Monday, March 30, 2009

Gluten Freestyling With Lisa


The great thing about families is the way everyone pulls together when your hurt. Every weekend our family gathers on Friday and Saturday for dinner, games, and movies. My broken arm might have stopped me from cooking, but it didn't my family from gathering for our special time together.

Lisa, is twelve years and can show you how easy it is to cook gluten free family meals. She of course received a lot of coaching from mom. On Friday Lisa simply made sloppy joes using gluten free ketchup and spices. She then made a simple salad. Twelve is a little young to be doing deep fat frying, so big brother Jared cooked up the French fries.

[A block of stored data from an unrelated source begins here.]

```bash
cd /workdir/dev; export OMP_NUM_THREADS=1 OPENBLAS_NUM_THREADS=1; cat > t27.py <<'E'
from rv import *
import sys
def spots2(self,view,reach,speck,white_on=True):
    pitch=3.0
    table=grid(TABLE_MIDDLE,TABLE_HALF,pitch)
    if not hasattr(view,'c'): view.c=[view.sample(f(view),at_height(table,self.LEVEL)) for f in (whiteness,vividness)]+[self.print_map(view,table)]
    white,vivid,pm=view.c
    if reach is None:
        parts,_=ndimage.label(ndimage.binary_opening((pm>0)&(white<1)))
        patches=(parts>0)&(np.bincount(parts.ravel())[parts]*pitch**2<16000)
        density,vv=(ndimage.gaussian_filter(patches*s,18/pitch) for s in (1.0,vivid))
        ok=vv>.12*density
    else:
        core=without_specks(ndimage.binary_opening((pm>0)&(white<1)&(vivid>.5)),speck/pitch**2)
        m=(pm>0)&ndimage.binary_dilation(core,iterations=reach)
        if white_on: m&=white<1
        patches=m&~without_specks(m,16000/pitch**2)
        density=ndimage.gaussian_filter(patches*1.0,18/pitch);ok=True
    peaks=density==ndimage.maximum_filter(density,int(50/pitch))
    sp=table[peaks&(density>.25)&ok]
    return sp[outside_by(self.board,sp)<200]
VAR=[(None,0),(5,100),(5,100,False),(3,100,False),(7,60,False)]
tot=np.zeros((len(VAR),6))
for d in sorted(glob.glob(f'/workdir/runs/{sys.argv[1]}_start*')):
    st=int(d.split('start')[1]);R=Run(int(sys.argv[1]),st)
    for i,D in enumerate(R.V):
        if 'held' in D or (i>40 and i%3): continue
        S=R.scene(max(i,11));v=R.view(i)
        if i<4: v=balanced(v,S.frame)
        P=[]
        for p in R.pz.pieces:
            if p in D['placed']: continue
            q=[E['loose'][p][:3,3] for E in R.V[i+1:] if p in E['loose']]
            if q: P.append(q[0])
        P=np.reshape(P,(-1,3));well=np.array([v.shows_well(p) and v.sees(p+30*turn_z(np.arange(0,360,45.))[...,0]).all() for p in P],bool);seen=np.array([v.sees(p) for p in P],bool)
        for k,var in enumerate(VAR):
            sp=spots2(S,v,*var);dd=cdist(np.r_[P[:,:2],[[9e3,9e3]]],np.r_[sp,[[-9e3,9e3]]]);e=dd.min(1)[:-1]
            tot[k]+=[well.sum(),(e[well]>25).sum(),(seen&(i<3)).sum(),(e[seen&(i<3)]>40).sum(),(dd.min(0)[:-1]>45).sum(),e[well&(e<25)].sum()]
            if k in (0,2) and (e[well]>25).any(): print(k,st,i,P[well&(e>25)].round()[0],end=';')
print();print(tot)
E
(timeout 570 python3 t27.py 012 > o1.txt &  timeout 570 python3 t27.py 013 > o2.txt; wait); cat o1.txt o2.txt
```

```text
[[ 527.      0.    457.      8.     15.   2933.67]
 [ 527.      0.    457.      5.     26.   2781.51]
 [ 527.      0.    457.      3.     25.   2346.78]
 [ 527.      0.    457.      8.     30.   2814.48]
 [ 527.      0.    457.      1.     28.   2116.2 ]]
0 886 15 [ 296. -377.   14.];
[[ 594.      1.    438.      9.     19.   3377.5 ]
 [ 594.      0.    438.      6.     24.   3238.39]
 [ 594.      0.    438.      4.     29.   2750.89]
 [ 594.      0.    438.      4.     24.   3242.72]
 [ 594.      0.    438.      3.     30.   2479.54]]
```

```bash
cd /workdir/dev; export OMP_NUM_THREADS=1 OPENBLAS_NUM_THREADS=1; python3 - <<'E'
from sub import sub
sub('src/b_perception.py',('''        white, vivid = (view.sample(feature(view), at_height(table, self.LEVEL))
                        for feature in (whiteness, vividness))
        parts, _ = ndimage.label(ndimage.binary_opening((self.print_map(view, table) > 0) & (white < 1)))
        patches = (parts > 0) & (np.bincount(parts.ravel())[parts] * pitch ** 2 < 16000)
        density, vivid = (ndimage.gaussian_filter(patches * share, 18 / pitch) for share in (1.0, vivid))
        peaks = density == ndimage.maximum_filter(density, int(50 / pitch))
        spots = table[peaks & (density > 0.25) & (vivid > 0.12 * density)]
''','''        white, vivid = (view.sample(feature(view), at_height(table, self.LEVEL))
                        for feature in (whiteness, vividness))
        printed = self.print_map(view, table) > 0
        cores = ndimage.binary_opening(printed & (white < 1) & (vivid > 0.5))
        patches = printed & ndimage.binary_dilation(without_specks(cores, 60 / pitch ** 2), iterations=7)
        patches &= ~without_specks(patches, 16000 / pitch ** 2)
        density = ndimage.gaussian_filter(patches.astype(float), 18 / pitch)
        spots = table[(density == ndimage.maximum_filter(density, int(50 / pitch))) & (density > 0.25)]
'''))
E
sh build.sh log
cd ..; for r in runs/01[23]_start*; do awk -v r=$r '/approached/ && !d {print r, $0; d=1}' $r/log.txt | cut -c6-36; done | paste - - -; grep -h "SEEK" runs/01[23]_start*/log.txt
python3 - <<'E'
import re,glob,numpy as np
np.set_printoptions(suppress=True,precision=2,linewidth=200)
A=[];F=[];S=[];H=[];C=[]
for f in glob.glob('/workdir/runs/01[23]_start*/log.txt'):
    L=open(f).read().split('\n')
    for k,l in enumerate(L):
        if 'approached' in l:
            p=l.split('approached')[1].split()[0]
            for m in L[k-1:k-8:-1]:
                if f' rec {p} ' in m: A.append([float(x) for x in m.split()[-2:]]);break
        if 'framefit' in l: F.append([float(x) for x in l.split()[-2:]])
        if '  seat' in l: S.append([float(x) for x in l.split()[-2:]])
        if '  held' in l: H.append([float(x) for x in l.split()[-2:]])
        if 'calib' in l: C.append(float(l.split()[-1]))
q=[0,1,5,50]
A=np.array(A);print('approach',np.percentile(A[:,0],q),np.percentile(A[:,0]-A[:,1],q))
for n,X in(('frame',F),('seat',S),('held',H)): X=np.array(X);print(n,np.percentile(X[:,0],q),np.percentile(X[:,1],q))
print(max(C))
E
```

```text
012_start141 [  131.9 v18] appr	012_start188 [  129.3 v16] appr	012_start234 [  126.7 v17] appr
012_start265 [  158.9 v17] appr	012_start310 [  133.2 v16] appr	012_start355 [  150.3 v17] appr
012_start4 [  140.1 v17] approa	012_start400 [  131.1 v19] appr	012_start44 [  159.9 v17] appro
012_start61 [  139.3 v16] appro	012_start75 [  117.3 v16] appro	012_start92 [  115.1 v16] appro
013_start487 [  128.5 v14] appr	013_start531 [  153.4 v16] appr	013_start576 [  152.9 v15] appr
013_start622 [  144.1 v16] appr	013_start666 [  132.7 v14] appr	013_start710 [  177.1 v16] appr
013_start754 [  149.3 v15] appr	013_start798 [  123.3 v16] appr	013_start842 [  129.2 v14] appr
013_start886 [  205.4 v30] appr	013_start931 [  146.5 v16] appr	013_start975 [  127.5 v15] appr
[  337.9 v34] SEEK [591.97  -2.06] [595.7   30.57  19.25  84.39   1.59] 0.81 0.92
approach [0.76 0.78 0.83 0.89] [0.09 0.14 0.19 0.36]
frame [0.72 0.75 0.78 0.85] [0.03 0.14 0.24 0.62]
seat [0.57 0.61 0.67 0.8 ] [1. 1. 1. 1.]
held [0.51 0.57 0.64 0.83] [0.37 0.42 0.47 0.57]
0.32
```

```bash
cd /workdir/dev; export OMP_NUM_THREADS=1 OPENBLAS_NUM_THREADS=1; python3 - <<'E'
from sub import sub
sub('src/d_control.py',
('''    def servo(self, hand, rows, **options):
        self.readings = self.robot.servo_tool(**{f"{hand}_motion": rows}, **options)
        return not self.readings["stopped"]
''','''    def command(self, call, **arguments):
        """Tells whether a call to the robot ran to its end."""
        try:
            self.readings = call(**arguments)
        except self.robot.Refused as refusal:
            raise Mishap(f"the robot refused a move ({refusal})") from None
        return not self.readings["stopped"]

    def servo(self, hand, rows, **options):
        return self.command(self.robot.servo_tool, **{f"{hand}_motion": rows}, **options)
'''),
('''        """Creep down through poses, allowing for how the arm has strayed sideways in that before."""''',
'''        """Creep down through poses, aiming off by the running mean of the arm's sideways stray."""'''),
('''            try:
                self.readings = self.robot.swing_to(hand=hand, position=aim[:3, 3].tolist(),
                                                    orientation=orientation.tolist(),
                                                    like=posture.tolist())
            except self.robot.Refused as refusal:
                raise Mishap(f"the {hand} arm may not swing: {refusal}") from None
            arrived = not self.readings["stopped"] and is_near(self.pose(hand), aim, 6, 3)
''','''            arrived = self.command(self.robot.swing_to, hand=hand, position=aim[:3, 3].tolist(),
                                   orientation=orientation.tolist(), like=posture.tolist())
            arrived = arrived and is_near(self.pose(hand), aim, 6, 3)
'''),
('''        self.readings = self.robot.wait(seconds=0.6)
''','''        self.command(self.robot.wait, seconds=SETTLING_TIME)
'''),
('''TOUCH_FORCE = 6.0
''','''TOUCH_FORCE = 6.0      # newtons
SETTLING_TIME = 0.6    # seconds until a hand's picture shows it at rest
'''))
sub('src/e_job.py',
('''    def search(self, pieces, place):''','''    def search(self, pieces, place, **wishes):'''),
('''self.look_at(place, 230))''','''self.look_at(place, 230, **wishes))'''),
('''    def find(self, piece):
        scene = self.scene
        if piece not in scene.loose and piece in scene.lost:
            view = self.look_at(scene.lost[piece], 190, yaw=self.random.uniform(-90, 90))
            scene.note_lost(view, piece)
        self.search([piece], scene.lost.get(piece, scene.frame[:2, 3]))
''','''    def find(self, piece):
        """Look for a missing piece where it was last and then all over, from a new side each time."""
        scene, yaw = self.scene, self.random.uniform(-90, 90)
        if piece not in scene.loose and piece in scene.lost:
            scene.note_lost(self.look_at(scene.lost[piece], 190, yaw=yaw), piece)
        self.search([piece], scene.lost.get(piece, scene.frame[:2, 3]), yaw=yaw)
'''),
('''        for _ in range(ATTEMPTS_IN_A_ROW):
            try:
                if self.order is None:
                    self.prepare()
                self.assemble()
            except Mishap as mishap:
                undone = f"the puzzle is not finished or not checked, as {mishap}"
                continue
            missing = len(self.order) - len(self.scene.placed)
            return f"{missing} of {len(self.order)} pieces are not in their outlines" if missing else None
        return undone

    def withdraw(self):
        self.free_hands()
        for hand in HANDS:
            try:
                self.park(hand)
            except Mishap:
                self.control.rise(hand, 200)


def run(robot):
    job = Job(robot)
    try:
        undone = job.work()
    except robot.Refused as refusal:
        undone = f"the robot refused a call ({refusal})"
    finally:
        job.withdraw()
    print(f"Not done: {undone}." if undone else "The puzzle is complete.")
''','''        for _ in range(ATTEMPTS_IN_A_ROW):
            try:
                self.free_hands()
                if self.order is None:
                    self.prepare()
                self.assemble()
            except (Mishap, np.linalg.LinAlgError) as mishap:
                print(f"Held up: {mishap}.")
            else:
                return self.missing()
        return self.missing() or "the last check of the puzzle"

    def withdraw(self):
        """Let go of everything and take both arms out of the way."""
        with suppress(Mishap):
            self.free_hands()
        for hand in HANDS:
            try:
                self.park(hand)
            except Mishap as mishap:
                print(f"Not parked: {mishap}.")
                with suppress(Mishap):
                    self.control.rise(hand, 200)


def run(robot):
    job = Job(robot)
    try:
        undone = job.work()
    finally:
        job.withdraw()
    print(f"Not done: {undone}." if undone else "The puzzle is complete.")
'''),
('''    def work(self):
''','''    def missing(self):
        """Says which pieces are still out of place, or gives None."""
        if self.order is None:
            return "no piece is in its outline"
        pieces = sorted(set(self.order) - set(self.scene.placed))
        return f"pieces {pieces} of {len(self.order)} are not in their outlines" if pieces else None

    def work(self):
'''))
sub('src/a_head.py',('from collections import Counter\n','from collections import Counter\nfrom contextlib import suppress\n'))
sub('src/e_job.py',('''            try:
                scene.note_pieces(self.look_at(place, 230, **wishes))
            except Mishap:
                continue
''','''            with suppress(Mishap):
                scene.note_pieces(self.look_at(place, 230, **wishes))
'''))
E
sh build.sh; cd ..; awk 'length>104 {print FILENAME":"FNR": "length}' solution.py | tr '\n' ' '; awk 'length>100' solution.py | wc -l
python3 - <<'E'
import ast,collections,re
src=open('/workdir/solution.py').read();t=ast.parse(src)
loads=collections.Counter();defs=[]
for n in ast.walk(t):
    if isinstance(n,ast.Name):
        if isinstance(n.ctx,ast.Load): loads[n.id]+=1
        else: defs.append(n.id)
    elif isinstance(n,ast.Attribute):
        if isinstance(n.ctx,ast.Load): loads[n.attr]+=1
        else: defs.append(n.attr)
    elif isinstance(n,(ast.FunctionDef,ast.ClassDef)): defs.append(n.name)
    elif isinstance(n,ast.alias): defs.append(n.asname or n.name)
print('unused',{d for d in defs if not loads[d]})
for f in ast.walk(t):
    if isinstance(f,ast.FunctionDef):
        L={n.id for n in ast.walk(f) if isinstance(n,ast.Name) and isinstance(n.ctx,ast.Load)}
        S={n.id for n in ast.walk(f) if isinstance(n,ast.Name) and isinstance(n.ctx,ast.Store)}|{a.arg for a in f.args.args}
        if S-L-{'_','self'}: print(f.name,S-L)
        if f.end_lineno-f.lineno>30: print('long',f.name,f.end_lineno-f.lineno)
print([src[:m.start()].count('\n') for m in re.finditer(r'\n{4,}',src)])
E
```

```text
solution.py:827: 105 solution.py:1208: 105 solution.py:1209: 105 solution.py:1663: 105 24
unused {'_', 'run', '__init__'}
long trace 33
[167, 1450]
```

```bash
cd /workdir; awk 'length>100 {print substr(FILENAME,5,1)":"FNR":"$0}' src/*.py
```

For Saturday's meal, Lisa first put on a pot of rice to boil. She then chopped vegetables for a roasted vegetables dish. We were going to roast them part of the way in the microwave and then finish in the conventional oven, but once things got busy with the distraction of her older siblings and nephew showing up it, we forgot to move the dish to the oven. So, we needed to just cook them in the microwave to have them done on time. Lisa topped off the meal with steak and gravy. She did a good job. Her cooking was so delicious I think I might be fired. There were no leftovers.


The amounts in this recipe is all to taste and mood. What I give here is what Lisa choose. My daughter-in-law makes this same dish with fresh onions, the steak in it and uses rutabagas instead of celery.

Roasted Vegetables

1 tsp dried chopped Onions

3 small cloves Garlic

2 chopped Parsnips

2 stalks chopped celery

6 skinny Carrots chopped


Roast in conventional oven at 350° for an hour or until vegetable are tender. For microwave, cook on high for 10 minutes, stir, and finish by cooking for 5 minutes more.

Variation: Toss with a tablespoon of olive oil or butter and some spices before roasting.


Steak and Gravy

This is usually done with leftover steak, but since there wouldn't be enough we started out by browning some fresh steak.

1 and ½ pounds of chopped, browned steak. Stir in 2 – 3 tablespoons potato flour. Pour over this enough gluten free broth to more than cover the steak. Simmer on Medium heat until desired thickness. Serve over potatoes or rice.

For my vegetarian needs I tossed some tofu with low sodium Tamari, which is a gluten free soy sauce. I find it both at the health food store and the local grocery store. I tossed the tofu with my roasted vegetables.